Rail Freight Rates and Grain Export Basis: The US Experience
Term: One year, beginning in 2016
Funding Amount: $9,800
Lead Researcher(s): Richard Gray, Devin Serfas (U of S)
Funding Partners: None
The 2016 Canadian Transportation Act Review Panel Report has recommended that the Maximum Revenue Entitlement (MRE) be phased out over the next 7 years. If this were to occur, it would represent a watershed in transportation policy that could profoundly alter the economics of grain production and the development of the Canadian grain economy in the 21st The recent US experience is particularly relevant for the current MRE discussion in Canada. The US railways have not been subject to rail rate regulation since 1980. As such, the US experience can be very informative in understanding how rail rates could be impacted by the removal of the MRE. Not only have rail rates typically been much higher than in Canada but grain producers in North Dakota and Montana near the BNSF railroad have also recently experienced elevated export basis levels due to a lack of export capacity (US Wheat Associates, 2015). The export basis and freight rate data can be used to estimate how export basis rents are distributed between railways and grain handlers in a deregulated rate environment, which in turn has a large impact on the pricing and the service incentives of railways.

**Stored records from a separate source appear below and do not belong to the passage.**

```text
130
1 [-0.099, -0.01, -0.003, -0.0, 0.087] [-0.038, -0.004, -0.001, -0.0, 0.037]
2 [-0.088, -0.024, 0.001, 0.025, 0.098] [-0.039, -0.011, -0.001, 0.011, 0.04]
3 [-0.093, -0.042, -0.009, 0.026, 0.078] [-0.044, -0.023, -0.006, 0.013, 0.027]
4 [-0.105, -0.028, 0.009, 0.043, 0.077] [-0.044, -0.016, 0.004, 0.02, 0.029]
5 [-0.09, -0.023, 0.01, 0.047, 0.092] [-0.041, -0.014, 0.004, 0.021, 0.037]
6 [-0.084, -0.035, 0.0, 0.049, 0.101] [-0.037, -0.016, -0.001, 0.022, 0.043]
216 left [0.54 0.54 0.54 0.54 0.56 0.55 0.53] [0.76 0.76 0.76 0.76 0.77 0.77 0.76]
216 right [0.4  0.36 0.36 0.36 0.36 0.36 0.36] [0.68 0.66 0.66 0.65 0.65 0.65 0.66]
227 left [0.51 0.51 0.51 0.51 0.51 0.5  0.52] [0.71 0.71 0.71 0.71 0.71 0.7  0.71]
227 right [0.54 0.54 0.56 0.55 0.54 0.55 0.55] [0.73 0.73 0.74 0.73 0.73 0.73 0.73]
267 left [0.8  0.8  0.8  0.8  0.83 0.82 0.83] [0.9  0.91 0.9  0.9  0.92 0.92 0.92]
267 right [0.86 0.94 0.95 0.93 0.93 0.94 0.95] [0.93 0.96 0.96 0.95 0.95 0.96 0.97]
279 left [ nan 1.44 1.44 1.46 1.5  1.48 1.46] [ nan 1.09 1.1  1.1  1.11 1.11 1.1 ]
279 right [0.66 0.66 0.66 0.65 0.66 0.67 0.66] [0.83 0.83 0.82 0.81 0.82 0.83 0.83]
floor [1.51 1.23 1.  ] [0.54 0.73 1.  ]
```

The objective of the study will be to:
Describe the deregulation of the grain freight rates in the United States, and the current system for rail car allocation including the COT bid car system.
To collect and report secondary data on DNS export basis and grain freight rates with a focus on areas of North Dakota and Montana that are dependent on rail access for PNW shipments.
To analyze the relationship between rail freight rates and grain export basis.